Affandi, "Self Portrait with pipe", 1977 – Affandi Museum, Yogyakarta
‘Outside Indonesia’ – that could be the title of this edition. Cosmopolitanism is the idea that human beings belong to a single community and share a common morality. Its attractiveness grows when chauvinistic nationalism or traditional religion is at its most damaging. But an ideal is one thing, reality another. As for ‘actually existing socialism’, we might ask: what does ‘actually existing cosmopolitanism’ look like? This edition of Inside Indonesia aims to find out.
Readers of Inside Indonesia might be forgiven for thinking there are no cosmopolitans in Indonesia. Not just because we often write about the most un-cosmopolitan Indonesians – such as Islamic Defenders Front (FPI) thugs attacking non-Sunni Muslims or human rights activists. But also because we have often portrayed ‘real’ Indonesians as being ‘inside’ Indonesia, living out their unique culture. Rarely have we highlighted Indonesians who travel and learn - transnational activists; wealthy Indonesian entrepreneurs living in Los Angeles; cruise ship crewmembers; or even villagers who watch foreign TV.
Besides celebrating surprisingly cosmopolitan Indonesians, this edition also asks some uncomfortable questions. Isn’t cosmopolitanism just another word for globalisation and westernisation? Aren’t cosmopolitans simply members of a globalised upper-class, out of touch with their less fortunate fellows tied to a workshop and a piece of dirt? What does ‘solidarity’ mean to the cosmopolitan? Is it even possible for an artist to be both Indonesian and cosmopolitan?
As this edition emerged from the usual chaos of great ideas squeezed between busy schedules, it became clear to me the answers were not straightforward. David Reeve is impressed with the self-confidence of Indonesian over-achievers in Germany, Japan or Australia. For them, the world is their opportunity. They want some respect in Indonesia but don’t want to give up their citizenship elsewhere. Alexandra Crosby’s interview with the footloose media activist Enrico Aditjondro similarly depicts someone who no longer knows what ‘being Indonesian’ feels like, ‘because there’s always something you miss elsewhere.’ Land rights activists can be just as much ‘brothers and sisters’ if they are in Cambodia as in Papua. He admires friends who practise religion in the plural.

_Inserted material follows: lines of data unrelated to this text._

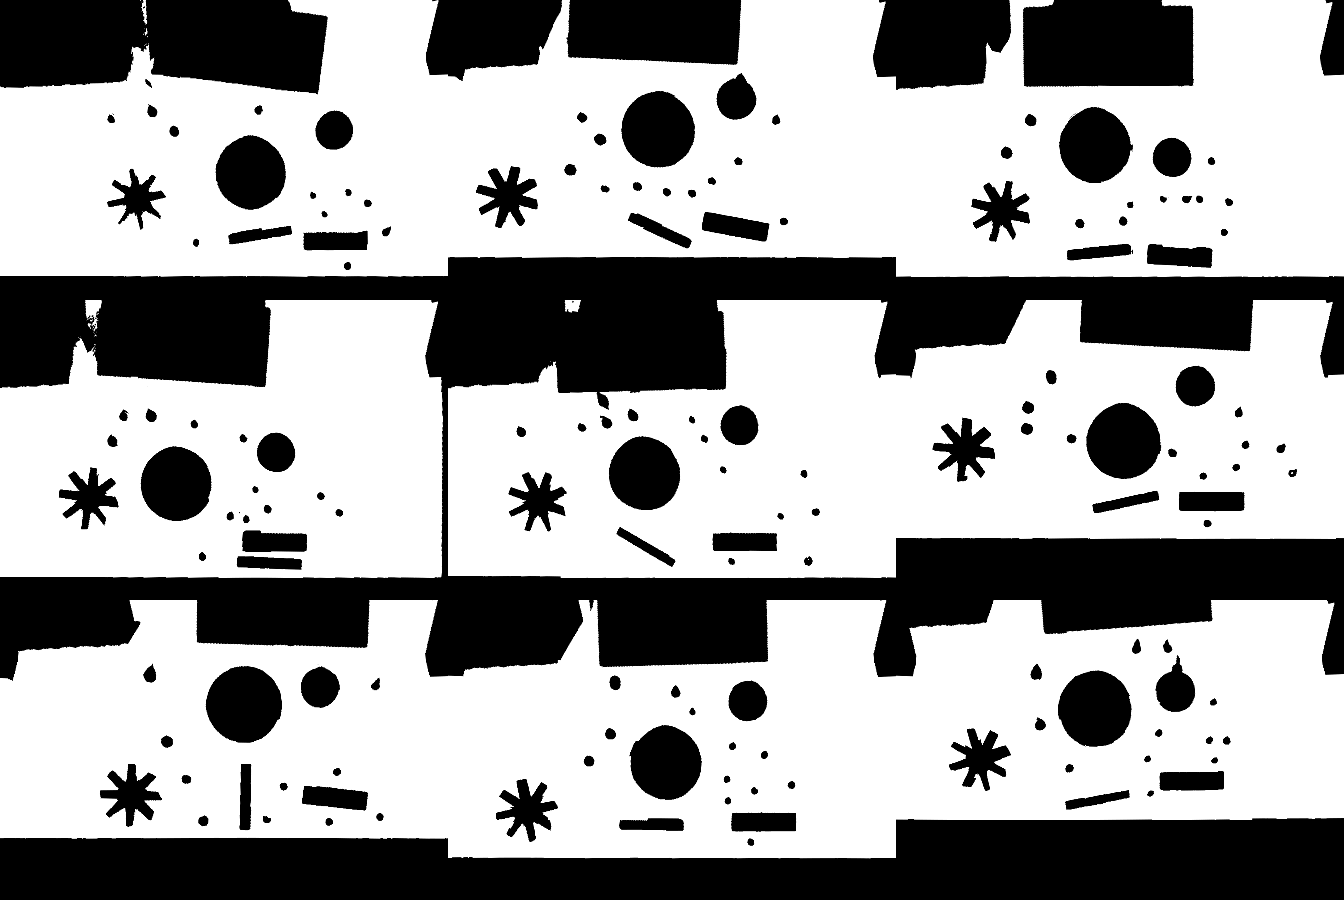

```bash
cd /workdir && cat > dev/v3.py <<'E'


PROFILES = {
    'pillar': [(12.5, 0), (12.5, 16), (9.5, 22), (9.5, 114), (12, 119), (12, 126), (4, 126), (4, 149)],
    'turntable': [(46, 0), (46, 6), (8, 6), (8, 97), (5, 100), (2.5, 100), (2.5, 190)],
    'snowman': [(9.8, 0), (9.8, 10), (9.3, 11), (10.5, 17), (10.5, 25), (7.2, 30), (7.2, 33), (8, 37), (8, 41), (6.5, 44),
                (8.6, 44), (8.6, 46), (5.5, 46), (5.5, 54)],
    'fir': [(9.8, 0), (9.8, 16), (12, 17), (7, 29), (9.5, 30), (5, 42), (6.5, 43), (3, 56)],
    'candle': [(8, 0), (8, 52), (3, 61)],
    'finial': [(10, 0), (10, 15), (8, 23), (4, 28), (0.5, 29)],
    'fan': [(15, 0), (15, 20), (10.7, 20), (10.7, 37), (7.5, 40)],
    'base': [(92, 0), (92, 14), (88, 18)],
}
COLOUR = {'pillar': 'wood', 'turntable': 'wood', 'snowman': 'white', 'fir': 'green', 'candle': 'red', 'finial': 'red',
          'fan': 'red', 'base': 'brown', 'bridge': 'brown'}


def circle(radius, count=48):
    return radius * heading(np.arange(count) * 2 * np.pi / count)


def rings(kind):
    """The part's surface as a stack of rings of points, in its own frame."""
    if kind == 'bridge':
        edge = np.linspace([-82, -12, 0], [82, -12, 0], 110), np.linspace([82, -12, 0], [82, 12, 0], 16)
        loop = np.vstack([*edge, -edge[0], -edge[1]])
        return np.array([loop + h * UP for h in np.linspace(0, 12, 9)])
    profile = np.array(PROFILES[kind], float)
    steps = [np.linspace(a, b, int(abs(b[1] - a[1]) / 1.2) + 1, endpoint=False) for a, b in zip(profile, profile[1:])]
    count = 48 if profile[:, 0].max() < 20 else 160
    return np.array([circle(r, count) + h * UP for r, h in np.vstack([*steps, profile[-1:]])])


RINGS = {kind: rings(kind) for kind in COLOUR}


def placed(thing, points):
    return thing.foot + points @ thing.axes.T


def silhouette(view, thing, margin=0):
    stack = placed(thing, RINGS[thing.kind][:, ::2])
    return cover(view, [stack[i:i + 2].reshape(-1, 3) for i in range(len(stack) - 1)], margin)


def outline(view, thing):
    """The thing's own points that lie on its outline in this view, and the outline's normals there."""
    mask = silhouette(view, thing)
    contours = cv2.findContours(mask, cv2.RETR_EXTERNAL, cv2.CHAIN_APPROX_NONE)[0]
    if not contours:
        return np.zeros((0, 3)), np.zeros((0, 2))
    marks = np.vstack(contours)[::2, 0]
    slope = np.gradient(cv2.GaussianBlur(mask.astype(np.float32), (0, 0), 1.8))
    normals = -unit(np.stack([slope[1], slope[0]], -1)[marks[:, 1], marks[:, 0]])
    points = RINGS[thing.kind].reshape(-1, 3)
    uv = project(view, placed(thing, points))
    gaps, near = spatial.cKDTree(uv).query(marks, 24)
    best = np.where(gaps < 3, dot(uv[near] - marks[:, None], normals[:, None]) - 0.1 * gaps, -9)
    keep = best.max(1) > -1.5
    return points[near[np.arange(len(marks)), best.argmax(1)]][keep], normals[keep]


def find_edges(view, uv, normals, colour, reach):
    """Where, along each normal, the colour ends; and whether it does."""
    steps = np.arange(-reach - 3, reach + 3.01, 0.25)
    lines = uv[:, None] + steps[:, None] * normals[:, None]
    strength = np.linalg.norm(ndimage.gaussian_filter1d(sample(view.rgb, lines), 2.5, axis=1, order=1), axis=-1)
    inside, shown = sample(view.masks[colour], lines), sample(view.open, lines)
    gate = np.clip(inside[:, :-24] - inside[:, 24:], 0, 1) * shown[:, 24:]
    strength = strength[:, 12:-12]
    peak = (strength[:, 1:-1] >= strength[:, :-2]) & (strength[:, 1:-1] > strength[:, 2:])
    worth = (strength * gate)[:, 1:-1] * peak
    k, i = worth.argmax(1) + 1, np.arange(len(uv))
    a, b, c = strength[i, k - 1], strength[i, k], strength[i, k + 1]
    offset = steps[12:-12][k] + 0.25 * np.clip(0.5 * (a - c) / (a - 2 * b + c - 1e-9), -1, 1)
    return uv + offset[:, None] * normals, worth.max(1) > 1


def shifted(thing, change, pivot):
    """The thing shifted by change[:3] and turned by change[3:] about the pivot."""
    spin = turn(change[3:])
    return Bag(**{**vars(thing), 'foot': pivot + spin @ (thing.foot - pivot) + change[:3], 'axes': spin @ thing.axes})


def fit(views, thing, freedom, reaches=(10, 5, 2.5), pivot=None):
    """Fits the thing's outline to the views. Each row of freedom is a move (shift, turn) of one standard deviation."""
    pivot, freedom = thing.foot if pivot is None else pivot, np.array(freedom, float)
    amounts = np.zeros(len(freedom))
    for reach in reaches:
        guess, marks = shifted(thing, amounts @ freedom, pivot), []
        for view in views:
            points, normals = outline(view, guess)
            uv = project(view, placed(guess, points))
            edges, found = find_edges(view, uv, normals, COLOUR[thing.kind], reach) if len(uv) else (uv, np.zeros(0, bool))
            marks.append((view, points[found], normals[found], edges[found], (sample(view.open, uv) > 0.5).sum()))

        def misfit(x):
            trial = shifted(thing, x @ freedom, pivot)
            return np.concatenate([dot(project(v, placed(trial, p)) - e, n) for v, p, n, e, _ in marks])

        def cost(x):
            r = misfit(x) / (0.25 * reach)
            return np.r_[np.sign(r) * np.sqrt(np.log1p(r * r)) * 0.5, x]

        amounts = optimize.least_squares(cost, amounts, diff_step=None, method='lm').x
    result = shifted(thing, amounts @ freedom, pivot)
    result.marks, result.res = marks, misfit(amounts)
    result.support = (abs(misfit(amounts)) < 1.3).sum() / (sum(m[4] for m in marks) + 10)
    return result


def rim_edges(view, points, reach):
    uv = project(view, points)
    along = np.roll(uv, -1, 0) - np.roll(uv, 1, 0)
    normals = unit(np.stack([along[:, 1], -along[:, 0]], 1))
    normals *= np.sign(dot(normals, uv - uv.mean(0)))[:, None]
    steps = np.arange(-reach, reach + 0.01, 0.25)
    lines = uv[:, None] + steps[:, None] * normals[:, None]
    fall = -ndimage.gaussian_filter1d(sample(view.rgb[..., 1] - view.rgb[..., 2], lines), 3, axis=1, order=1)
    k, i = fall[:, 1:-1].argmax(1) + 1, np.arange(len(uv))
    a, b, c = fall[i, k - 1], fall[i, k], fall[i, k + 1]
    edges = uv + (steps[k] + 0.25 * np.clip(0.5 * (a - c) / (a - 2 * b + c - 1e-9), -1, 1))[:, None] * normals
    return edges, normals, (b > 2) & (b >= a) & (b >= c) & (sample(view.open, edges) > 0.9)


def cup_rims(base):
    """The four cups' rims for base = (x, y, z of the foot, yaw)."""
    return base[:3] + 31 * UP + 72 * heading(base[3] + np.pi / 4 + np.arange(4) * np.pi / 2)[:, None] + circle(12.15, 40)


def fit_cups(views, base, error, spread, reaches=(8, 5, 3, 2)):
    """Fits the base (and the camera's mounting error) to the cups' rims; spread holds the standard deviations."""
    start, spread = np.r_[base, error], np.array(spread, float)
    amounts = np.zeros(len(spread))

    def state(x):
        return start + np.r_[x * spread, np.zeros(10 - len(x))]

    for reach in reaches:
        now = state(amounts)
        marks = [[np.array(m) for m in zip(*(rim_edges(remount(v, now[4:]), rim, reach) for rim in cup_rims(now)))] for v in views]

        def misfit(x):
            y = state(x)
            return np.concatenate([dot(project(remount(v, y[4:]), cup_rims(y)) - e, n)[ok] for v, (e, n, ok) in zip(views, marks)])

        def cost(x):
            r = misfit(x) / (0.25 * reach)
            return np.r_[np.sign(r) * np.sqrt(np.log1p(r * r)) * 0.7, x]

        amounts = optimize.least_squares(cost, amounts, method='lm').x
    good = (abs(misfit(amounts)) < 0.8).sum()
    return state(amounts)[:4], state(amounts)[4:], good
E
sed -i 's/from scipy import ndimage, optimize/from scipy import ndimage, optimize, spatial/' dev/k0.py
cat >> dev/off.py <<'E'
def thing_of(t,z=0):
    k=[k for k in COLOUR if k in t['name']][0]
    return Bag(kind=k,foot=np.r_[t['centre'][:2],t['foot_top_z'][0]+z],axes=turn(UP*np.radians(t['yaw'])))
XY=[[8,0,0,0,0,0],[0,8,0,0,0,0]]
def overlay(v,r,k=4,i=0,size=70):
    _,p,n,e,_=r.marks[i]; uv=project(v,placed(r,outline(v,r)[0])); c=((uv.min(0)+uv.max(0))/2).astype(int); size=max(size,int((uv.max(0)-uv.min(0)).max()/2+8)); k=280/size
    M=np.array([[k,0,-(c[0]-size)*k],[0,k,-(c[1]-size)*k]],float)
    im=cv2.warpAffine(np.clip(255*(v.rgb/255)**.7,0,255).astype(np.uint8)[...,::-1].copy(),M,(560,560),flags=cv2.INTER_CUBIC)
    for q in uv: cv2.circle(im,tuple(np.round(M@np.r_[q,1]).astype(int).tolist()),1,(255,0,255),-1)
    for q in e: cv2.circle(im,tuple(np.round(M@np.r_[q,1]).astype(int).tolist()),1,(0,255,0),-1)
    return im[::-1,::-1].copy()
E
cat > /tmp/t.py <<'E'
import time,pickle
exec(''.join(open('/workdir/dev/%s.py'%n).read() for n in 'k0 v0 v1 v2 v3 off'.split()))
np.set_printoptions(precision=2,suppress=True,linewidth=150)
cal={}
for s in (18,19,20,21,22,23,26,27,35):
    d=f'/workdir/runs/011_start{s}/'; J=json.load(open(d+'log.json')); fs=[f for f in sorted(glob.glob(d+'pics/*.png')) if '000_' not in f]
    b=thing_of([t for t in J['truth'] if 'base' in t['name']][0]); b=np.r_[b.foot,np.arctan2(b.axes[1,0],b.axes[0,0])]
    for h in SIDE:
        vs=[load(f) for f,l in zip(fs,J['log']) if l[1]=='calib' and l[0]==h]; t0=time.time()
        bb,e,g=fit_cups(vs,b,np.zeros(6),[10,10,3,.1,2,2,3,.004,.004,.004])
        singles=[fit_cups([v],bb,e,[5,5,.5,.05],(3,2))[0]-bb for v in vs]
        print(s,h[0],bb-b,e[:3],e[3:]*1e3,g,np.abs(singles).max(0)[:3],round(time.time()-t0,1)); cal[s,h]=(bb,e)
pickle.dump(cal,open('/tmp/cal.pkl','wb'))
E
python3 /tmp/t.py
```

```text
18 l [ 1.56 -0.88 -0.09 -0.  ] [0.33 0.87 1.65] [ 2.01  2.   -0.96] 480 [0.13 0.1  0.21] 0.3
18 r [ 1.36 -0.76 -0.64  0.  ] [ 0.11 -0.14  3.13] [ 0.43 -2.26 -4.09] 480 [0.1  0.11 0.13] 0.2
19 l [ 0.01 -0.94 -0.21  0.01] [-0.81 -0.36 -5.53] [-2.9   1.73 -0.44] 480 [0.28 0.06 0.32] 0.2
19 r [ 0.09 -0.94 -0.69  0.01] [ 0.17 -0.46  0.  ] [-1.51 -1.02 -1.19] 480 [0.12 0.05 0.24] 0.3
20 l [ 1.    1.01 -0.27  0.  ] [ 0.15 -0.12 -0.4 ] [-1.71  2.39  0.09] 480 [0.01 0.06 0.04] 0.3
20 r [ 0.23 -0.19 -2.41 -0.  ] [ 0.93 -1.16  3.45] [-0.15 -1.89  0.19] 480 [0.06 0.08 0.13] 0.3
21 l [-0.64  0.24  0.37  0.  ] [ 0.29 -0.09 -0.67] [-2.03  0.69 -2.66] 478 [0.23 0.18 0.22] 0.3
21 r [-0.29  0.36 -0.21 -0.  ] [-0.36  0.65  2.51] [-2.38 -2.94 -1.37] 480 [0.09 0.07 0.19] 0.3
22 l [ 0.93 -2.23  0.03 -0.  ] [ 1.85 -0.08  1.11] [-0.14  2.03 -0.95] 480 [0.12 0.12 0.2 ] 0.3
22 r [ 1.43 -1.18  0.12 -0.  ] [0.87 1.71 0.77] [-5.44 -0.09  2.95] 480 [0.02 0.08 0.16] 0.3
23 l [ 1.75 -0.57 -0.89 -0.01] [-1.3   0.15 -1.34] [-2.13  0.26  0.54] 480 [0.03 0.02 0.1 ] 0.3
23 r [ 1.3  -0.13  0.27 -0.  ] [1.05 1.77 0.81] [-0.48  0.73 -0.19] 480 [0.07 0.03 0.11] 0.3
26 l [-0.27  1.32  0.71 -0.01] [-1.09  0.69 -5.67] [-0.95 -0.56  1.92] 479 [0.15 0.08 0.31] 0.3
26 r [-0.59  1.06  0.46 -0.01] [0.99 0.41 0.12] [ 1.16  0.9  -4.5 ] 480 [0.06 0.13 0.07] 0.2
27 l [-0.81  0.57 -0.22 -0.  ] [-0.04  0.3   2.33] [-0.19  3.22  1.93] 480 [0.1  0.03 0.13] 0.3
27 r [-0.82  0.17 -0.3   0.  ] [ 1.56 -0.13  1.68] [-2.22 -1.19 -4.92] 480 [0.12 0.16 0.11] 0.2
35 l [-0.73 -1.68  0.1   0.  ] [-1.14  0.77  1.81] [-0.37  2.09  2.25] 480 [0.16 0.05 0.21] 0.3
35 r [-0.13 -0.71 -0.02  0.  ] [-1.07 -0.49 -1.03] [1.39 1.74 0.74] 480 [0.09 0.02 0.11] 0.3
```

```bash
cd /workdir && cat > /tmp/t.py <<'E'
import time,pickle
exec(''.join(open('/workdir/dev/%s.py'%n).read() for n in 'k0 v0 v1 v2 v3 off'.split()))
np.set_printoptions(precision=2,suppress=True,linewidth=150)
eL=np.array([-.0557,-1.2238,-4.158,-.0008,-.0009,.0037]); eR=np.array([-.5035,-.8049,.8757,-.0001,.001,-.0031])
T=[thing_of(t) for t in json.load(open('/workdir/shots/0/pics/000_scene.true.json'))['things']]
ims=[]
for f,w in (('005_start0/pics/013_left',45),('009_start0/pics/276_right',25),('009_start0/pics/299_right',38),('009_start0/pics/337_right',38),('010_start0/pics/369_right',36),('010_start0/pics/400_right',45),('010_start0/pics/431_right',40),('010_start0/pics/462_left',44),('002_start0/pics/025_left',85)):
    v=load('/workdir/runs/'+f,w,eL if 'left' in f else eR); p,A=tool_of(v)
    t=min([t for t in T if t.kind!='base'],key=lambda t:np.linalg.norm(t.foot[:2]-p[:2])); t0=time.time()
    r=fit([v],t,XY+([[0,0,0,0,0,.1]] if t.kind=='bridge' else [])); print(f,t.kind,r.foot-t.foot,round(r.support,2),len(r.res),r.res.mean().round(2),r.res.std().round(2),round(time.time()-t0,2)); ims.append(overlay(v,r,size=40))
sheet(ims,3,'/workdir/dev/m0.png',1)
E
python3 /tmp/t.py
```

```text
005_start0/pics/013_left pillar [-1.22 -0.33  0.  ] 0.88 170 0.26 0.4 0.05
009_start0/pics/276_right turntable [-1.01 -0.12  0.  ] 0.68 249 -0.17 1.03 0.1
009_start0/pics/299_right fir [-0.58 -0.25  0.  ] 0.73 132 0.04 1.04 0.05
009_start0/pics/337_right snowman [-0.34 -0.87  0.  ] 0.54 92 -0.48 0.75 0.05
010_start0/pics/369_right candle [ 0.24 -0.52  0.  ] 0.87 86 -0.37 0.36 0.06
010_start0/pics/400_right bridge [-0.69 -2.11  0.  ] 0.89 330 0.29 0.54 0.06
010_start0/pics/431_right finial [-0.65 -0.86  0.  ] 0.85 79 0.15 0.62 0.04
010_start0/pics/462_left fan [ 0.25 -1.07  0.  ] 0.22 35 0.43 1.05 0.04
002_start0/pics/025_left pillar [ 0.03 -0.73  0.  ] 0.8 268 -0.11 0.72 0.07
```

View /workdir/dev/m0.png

So far so good. But then we learn that it is precisely this easy familiarity with different religions that disturbs the rural religious teachers about whom Julian Millie writes. They regard urban cosmopolitans with distaste. They don’t mind living with people whose convictions differ, but the idea that there can really be more than one religious truth is a horror. Cosmopolitan intellectuals and rural religious elites call each other names. Julian Millie wants to break through with some creative dialogue.
Michele Ford and Lenore Lyon suggest in their piece on the residents of Batam Island that such a dialogue might in fact be possible, even for working and lower middle-class Indonesians. Borders mean little when they find it easier to travel to Singapore than to other parts of Indonesia. Dockside sex workers and hustlers, traders, and housewives know pretty well how Singaporeans live, even if they don’t necessarily want to imitate them. On the other hand, travel does not always broaden the mind, as Pam Nilan and Luh Putu Artini show in their article on exploited Indonesian cruise ship workers. Young Indonesians dream of seeing the world when they sign up. But years of backbreaking, humiliating work later they often return to their village not one iota richer, whether in their bank accounts or in their minds.
Sue Ingham’s thoughtful essay on the Indonesian artists who exhibit at the world’s biggest contemporary art show sums up the central dilemma well. The art they showed at the Venice Biennale was presumed to represent Indonesia. But how could it communicate across international borders and still remain true to a realistic interpretation of home at the same time?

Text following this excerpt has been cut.